Pre-built isos are available with each release, and instructions for building it from source yourself are available in docs/Building.md. Further documentation is available in the manual, which can generated by running make docs in the repository root. Please note that the documentation is currently quite outdated for the current source code.

Project Goals

  1. To build a usable, extensible and relatively complete kernel.
  2. Support for multiple architectures: initial targets were x86_64 and riscv64, but m68k has already been added. More to come!
  3. Be completely self hosting, including cross compiling the system.
  4. Legible code and useful documentation.
  5. Usable on both virtual machines and real hardware.

An extended goal (previously goal #5) is to add a comfortable user experience: a window manager, basic programs like a text editor and file explorer. This has been moved to a separate project.

Current Project Features

Kernel:

  • Support for multiple architectures: x86_64, riscv64, m68k.

  • Memory management:

    • Hybrid PMM, freelist for single page allocations and a slow path for allocations with constraints.
    • Modular and portable VMM, with demand paging options for anon and vfs backed memory. Inspired by the old SunOS design.
    • General purpose heap provided by slabs for smaller objects and a freelist for larger objects. Slab allocation can be accelerated by core-local caches, and several debug features are available.
  • Time management:

    • Global software clock, driven by a number of hardware timers: LAPIC, TSC, HPET, PIT, SBI timer.
    • Run levels, allowing kernel to selectively mask groups of interrupts and prevent execution being hoisted by the scheduler. This also means support for DPCs and APCs.
    • Scheduler with core-local and shared work queues, and work stealing.
    • Waitable events, with support for cancelling, timeouts and waiting on multiple events at once.
  • Filesystem:

    • File contents and metadata are sparsely cached in memory as needed. VFS nodes can also be destroyed and re-created as needed.
    • Robust tempfs driver provided within the kernel.
  • Drivers:

    • Loaded (and dynamically linked) on-demand, based on load conditions described in driver metadata.
    • Drivers, device descriptors and device APIs are organised in a tree, allowing parent drivers to provide functionality to child drivers and device nodes.
    • Dedicated driver API functions, based on C-language API for the target platform - meaning drivers can be written in any language, although all first-party drivers are C++.
  • Debugging:

    • Lock-free logging infrastructure, with per-core log buffers for maximum speed. Support for early log outputs via simple devices like uart chips or the built-in graphical terminal (based on gterm for Limine).
    • UB sanitizer, helpful for catching bugs or increasing code size.
    • Stack walker and symbol lookup, including symbols of loaded drivers. De-mangling C++ names not currently supported.
  • Drivers:

    • pci: provides bus enumeration and access to the kernel.
    • qemu: for manipulating emulated display and simple system power control (shutdown, reboot).
    • nvme: only supports PCI-based controllers, reading and writing supported (tested on real hardware).
    • fwcfg: exposes qemu's fw_cfg interface as a filesystem and allows the kernel to use ramfb as a graphics adaptor.
    • uacpi: provides an aml interpreter and other acpi runtime services to the kernel, like enumerating devices not discoverable via other means. Upstream repo can be found here.

Glorious Screenshots

02/06/2024: General state of the kernel after incremental changes.

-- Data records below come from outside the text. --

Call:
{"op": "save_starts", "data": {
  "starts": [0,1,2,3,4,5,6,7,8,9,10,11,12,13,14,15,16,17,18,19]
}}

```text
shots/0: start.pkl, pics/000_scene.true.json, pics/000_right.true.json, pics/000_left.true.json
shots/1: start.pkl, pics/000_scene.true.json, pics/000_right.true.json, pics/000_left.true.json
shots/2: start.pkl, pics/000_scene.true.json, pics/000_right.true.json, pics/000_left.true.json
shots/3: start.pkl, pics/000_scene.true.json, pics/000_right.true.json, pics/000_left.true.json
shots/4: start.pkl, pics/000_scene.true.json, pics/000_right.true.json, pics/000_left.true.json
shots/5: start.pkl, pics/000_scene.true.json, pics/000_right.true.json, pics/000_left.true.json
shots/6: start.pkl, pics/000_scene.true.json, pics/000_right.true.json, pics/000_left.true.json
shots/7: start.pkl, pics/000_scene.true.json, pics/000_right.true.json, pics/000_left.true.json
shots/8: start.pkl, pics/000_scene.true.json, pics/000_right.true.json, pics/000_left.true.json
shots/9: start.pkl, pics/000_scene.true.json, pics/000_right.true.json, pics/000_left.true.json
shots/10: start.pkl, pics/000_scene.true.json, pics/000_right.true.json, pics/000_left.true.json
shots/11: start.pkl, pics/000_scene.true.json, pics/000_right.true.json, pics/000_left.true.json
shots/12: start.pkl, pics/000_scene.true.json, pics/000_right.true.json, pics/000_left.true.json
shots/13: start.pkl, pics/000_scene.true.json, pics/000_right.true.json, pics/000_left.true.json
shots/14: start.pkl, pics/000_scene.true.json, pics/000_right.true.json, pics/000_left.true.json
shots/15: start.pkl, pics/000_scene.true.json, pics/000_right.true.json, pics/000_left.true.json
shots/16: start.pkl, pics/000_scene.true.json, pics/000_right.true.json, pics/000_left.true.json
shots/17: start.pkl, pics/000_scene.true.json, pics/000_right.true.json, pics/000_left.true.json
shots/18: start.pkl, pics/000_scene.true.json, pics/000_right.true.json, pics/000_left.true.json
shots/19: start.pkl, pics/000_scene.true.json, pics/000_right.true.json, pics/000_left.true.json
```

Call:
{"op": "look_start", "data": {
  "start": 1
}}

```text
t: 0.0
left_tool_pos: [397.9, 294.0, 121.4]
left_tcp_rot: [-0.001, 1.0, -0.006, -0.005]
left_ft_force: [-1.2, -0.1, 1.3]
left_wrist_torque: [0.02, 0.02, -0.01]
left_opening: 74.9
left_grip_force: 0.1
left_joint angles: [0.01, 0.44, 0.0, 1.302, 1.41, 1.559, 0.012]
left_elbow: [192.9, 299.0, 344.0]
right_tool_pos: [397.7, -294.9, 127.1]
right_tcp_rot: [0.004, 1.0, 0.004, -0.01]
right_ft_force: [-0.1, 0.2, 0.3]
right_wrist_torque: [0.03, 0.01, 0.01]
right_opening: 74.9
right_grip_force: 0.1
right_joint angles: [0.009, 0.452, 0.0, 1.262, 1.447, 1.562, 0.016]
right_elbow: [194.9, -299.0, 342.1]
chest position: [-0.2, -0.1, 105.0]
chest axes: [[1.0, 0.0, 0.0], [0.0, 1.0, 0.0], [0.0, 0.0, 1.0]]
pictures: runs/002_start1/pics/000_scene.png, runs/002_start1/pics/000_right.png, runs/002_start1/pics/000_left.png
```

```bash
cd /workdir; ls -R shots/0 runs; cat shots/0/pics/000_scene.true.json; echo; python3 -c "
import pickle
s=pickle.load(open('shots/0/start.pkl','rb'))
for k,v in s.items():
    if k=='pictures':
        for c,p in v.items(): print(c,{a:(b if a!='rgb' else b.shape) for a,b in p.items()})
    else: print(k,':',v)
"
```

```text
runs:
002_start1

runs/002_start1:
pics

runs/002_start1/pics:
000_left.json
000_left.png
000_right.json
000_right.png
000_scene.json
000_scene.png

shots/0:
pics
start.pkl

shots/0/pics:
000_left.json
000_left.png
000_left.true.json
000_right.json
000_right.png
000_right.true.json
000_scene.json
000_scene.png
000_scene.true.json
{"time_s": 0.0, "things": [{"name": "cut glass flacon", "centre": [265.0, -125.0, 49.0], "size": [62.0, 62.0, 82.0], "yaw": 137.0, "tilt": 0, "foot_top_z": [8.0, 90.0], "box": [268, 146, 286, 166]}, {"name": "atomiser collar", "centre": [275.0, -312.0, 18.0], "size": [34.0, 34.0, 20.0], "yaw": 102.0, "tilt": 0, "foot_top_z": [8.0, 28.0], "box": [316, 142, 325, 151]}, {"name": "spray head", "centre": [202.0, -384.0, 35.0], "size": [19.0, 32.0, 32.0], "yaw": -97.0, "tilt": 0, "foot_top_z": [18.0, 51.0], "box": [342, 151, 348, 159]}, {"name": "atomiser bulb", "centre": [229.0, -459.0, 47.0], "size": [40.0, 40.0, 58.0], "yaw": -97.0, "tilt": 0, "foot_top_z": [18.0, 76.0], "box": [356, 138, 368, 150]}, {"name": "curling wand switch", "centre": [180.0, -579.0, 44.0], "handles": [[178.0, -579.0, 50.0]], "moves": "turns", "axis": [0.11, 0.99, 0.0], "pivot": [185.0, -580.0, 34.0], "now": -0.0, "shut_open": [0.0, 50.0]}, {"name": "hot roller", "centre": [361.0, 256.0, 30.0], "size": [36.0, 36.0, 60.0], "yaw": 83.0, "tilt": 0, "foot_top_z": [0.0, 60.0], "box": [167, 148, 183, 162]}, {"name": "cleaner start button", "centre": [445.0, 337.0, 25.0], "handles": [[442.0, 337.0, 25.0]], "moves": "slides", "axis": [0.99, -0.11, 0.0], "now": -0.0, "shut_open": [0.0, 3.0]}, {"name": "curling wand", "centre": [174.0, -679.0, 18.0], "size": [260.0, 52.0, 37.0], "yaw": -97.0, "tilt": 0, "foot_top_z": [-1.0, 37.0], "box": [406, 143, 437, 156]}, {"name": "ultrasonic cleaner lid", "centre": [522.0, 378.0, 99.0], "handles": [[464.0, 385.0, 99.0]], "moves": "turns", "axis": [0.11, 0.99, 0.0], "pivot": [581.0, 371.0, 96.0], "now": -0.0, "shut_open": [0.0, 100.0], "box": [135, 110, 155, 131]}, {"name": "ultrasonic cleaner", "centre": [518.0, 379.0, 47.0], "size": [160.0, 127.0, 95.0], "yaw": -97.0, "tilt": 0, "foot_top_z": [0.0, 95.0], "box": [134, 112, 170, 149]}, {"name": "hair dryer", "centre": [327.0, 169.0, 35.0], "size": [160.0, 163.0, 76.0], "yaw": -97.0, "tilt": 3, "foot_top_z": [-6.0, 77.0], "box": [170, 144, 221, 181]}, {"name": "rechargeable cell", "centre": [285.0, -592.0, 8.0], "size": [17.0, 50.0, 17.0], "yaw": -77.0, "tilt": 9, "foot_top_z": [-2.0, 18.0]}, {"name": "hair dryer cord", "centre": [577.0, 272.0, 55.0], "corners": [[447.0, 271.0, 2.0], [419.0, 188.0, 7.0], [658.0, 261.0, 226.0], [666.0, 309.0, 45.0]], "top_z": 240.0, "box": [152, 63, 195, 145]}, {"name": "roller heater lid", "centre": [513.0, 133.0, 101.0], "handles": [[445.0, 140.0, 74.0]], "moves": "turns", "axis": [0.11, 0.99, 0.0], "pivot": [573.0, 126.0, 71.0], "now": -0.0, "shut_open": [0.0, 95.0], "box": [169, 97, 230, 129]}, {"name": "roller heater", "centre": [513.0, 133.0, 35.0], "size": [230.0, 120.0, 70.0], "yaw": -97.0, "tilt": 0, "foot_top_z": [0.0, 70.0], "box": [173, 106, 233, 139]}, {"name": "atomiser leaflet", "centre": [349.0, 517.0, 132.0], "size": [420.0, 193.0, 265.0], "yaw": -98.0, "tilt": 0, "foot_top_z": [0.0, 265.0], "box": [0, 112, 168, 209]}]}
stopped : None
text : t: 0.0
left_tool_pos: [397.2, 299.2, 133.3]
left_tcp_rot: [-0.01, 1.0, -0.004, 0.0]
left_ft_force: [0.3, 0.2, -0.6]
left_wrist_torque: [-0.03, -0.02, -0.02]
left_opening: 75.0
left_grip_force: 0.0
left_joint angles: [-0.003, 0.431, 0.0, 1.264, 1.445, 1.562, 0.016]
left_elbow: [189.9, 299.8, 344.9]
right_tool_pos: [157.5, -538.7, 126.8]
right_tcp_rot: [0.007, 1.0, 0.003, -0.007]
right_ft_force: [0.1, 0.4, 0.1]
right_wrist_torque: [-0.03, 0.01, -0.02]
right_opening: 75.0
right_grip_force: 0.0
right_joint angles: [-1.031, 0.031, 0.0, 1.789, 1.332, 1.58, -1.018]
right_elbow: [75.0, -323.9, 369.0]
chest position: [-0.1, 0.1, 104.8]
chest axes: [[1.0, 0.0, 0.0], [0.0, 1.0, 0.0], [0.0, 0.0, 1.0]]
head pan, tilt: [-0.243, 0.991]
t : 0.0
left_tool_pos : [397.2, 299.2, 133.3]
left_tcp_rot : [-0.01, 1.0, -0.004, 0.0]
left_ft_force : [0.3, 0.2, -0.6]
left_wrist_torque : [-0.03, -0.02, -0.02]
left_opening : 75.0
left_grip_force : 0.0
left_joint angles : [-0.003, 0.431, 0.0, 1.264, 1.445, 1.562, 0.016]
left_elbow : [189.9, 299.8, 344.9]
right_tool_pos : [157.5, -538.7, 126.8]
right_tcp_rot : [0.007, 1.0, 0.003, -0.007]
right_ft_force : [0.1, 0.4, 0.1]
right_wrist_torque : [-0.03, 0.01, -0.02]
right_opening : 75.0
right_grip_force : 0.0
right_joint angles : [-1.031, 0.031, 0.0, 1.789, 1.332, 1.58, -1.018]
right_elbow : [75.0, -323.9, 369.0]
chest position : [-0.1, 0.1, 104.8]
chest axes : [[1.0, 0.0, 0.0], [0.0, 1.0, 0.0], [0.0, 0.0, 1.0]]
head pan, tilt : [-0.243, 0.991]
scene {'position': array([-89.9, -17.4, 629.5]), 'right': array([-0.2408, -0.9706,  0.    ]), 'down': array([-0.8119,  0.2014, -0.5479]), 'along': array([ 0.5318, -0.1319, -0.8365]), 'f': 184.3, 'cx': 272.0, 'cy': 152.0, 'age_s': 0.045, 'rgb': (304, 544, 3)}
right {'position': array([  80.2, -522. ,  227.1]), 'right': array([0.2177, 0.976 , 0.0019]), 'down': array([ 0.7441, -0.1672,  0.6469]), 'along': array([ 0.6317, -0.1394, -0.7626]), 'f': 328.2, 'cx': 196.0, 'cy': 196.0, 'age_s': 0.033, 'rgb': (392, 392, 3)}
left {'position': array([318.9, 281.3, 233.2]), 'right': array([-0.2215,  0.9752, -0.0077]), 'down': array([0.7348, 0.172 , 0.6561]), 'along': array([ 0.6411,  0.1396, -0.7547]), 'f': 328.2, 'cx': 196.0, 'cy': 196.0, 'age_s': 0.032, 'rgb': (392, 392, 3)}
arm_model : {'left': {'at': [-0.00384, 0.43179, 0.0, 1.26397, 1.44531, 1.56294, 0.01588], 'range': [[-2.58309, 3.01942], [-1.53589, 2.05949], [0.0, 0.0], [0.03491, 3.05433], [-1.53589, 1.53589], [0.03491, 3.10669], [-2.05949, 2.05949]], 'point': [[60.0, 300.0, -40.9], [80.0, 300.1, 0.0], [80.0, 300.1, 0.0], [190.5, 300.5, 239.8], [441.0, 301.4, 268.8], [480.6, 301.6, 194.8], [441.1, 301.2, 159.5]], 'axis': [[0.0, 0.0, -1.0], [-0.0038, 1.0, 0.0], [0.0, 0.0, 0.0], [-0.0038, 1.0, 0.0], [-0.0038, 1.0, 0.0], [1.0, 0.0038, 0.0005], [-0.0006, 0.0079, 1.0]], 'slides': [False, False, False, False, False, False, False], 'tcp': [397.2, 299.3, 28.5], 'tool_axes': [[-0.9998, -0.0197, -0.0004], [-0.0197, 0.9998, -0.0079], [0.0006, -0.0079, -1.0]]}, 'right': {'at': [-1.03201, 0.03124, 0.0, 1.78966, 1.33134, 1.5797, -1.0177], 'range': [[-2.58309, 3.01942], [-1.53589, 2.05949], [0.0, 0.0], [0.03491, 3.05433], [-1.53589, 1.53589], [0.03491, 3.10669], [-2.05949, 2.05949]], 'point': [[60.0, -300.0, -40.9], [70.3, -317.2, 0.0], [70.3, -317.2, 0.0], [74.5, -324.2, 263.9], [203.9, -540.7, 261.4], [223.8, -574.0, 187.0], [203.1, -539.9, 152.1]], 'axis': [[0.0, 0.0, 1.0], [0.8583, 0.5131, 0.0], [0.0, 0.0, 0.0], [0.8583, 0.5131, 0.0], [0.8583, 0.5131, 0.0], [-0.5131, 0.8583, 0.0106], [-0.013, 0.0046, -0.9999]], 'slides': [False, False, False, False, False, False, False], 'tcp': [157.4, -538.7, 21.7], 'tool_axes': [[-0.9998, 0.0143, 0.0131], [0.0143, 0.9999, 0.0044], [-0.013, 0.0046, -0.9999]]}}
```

02/06/2024: Kernel panic, showing symbol lookup for kernel and loaded drivers.

Older Screenshots

02/06/2024: Driver tree being shown after booting on my framework 13

14/02/2024: Status bar showing virtual memory and driver statistics

14/02/2024: Device node tree being printed shortly after adding the IO manager.

11/10/2023: Kernel panic while loading a malformed driver from the initdisk.

20/11/2022: x86 and riscv kernels running side by side in qemu.

Related Projects

  • DreamOS64: another 64-bit OS by one of the northport contributors, Ivan G.
  • OSdev notes: a repository of notes about various osdev topics. Feel free to contribute!

This is a complete rewrite of the original. If you're looking for that, it's available on the archive-2022-version branch.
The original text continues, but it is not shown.